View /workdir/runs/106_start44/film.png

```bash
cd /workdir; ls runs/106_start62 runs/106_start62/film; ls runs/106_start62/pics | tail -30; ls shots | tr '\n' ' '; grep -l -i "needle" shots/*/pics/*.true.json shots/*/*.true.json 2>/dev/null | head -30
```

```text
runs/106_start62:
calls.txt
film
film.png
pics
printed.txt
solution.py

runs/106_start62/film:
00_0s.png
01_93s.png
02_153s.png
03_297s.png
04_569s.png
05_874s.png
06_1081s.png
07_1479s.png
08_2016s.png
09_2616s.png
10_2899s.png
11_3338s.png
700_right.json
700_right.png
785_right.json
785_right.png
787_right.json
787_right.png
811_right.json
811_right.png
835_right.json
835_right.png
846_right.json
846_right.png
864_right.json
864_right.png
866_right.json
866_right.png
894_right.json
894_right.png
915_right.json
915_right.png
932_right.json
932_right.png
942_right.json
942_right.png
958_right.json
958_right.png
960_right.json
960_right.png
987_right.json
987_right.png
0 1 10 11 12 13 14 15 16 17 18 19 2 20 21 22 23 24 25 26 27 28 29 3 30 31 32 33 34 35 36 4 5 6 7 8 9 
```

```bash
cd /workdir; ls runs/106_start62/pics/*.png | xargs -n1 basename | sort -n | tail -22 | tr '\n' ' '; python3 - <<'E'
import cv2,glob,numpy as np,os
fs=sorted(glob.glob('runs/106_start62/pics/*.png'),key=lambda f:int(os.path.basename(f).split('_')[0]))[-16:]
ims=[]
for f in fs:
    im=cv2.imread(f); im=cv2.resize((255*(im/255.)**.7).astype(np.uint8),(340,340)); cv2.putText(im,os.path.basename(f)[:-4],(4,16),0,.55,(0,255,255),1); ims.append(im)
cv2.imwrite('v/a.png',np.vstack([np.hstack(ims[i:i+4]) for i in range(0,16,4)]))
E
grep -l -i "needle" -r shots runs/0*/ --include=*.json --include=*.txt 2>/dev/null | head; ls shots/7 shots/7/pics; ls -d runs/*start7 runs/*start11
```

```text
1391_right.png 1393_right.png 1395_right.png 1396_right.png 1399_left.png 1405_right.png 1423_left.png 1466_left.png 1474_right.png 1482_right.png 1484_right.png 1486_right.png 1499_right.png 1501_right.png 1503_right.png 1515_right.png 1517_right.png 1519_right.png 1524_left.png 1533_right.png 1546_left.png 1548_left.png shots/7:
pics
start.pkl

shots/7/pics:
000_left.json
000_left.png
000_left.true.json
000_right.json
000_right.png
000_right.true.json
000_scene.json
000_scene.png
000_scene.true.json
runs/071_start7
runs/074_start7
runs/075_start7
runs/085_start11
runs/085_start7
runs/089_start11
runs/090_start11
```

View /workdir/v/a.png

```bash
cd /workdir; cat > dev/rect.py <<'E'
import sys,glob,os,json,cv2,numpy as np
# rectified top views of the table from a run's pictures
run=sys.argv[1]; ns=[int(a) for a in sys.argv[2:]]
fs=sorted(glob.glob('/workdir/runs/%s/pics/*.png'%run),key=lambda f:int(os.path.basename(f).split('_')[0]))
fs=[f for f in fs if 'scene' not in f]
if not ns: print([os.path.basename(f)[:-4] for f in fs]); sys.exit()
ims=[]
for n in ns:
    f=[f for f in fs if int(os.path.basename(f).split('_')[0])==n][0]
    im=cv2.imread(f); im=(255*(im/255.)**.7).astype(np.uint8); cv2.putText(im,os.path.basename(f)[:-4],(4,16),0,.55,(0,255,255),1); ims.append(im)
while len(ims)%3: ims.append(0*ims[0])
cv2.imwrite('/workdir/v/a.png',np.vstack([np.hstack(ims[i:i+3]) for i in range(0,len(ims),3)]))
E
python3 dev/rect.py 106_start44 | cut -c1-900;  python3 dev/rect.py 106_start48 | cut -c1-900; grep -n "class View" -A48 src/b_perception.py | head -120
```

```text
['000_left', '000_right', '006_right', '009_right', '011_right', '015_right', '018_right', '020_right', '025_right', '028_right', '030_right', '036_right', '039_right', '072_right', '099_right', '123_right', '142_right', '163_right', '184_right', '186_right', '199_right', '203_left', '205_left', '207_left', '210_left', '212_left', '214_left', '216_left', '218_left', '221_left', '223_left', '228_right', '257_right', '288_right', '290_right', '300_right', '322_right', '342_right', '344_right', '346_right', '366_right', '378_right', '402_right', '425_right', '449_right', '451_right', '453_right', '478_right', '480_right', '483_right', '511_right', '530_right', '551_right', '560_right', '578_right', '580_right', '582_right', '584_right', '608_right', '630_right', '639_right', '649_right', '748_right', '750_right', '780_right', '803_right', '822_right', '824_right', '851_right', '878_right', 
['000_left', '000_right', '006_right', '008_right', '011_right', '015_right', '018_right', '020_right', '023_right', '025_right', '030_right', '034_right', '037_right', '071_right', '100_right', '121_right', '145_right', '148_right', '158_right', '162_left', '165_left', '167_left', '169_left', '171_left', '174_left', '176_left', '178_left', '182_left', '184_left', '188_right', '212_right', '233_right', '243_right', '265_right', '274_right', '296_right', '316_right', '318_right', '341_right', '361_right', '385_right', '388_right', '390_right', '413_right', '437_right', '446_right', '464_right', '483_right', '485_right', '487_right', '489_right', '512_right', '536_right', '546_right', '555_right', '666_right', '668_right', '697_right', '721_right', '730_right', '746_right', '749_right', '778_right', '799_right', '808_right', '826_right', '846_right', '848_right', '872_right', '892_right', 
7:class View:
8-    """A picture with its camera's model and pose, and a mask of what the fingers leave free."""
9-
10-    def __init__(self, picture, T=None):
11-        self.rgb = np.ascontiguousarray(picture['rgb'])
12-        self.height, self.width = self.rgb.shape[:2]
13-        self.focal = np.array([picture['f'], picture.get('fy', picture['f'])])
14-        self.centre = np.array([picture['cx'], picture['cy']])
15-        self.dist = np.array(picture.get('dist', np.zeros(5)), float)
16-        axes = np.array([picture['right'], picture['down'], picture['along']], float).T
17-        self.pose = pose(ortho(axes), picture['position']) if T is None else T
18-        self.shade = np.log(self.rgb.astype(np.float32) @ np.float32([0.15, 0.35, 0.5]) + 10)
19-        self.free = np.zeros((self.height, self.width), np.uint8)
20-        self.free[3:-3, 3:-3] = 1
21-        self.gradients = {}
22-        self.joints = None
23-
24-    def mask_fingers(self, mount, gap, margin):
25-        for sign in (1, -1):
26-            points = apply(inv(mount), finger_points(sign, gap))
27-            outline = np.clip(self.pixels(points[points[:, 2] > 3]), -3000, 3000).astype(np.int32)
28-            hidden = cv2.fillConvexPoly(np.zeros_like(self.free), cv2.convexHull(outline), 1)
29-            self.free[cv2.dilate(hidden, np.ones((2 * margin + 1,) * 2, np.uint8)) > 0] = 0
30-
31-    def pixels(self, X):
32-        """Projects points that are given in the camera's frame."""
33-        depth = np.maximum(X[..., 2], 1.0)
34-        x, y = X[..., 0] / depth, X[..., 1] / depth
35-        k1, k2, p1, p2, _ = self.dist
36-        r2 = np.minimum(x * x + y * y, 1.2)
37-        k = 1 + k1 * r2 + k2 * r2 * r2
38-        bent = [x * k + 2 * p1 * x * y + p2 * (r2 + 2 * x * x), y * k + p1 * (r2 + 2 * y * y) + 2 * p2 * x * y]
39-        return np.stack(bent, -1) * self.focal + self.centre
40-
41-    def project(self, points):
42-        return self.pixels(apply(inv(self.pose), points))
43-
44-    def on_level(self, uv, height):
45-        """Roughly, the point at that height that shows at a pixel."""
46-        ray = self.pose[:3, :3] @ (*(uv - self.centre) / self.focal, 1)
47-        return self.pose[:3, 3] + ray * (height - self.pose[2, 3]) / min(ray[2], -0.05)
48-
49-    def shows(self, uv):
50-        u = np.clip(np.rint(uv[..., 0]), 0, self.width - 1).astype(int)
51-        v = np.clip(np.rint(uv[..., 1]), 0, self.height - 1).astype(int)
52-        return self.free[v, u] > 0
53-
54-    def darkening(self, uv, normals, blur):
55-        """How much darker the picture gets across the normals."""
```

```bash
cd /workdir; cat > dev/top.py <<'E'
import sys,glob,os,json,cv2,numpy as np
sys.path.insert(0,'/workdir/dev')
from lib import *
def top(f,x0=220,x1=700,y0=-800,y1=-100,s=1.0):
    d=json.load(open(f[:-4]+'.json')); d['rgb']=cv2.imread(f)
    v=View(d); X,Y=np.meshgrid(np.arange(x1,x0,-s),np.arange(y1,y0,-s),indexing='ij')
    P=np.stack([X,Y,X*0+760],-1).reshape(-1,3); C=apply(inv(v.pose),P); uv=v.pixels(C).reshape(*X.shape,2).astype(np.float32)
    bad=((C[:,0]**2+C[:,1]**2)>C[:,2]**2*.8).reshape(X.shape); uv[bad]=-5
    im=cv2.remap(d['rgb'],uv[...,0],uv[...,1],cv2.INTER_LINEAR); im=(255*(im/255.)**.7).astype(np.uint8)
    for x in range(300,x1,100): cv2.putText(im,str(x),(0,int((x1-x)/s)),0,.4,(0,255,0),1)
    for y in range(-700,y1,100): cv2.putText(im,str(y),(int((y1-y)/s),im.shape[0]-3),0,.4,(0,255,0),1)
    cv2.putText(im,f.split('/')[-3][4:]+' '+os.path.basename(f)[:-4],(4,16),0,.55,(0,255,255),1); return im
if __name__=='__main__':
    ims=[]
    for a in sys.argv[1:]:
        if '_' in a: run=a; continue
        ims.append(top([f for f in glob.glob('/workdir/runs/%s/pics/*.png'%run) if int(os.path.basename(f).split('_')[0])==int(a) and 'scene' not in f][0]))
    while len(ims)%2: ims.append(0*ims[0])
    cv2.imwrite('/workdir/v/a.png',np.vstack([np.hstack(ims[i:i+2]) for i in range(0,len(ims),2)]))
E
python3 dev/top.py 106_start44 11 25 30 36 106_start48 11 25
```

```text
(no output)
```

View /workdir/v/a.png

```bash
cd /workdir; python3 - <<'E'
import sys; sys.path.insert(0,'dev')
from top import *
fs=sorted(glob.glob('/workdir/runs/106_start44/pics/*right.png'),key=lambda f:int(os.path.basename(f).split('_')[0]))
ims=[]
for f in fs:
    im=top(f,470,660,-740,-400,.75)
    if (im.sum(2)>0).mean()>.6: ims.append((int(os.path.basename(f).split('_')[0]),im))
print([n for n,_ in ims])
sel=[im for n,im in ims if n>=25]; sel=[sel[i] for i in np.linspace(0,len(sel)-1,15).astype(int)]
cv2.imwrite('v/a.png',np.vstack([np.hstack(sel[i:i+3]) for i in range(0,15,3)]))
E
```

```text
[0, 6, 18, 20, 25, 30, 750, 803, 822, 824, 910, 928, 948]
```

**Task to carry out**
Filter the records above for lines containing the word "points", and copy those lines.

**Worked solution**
26-            points = apply(inv(mount), finger_points(sign, gap))
27-            outline = np.clip(self.pixels(points[points[:, 2] > 3]), -3000, 3000).astype(np.int32)
32-        """Projects points that are given in the camera's frame."""
41-    def project(self, points):
42-        return self.pixels(apply(inv(self.pose), points))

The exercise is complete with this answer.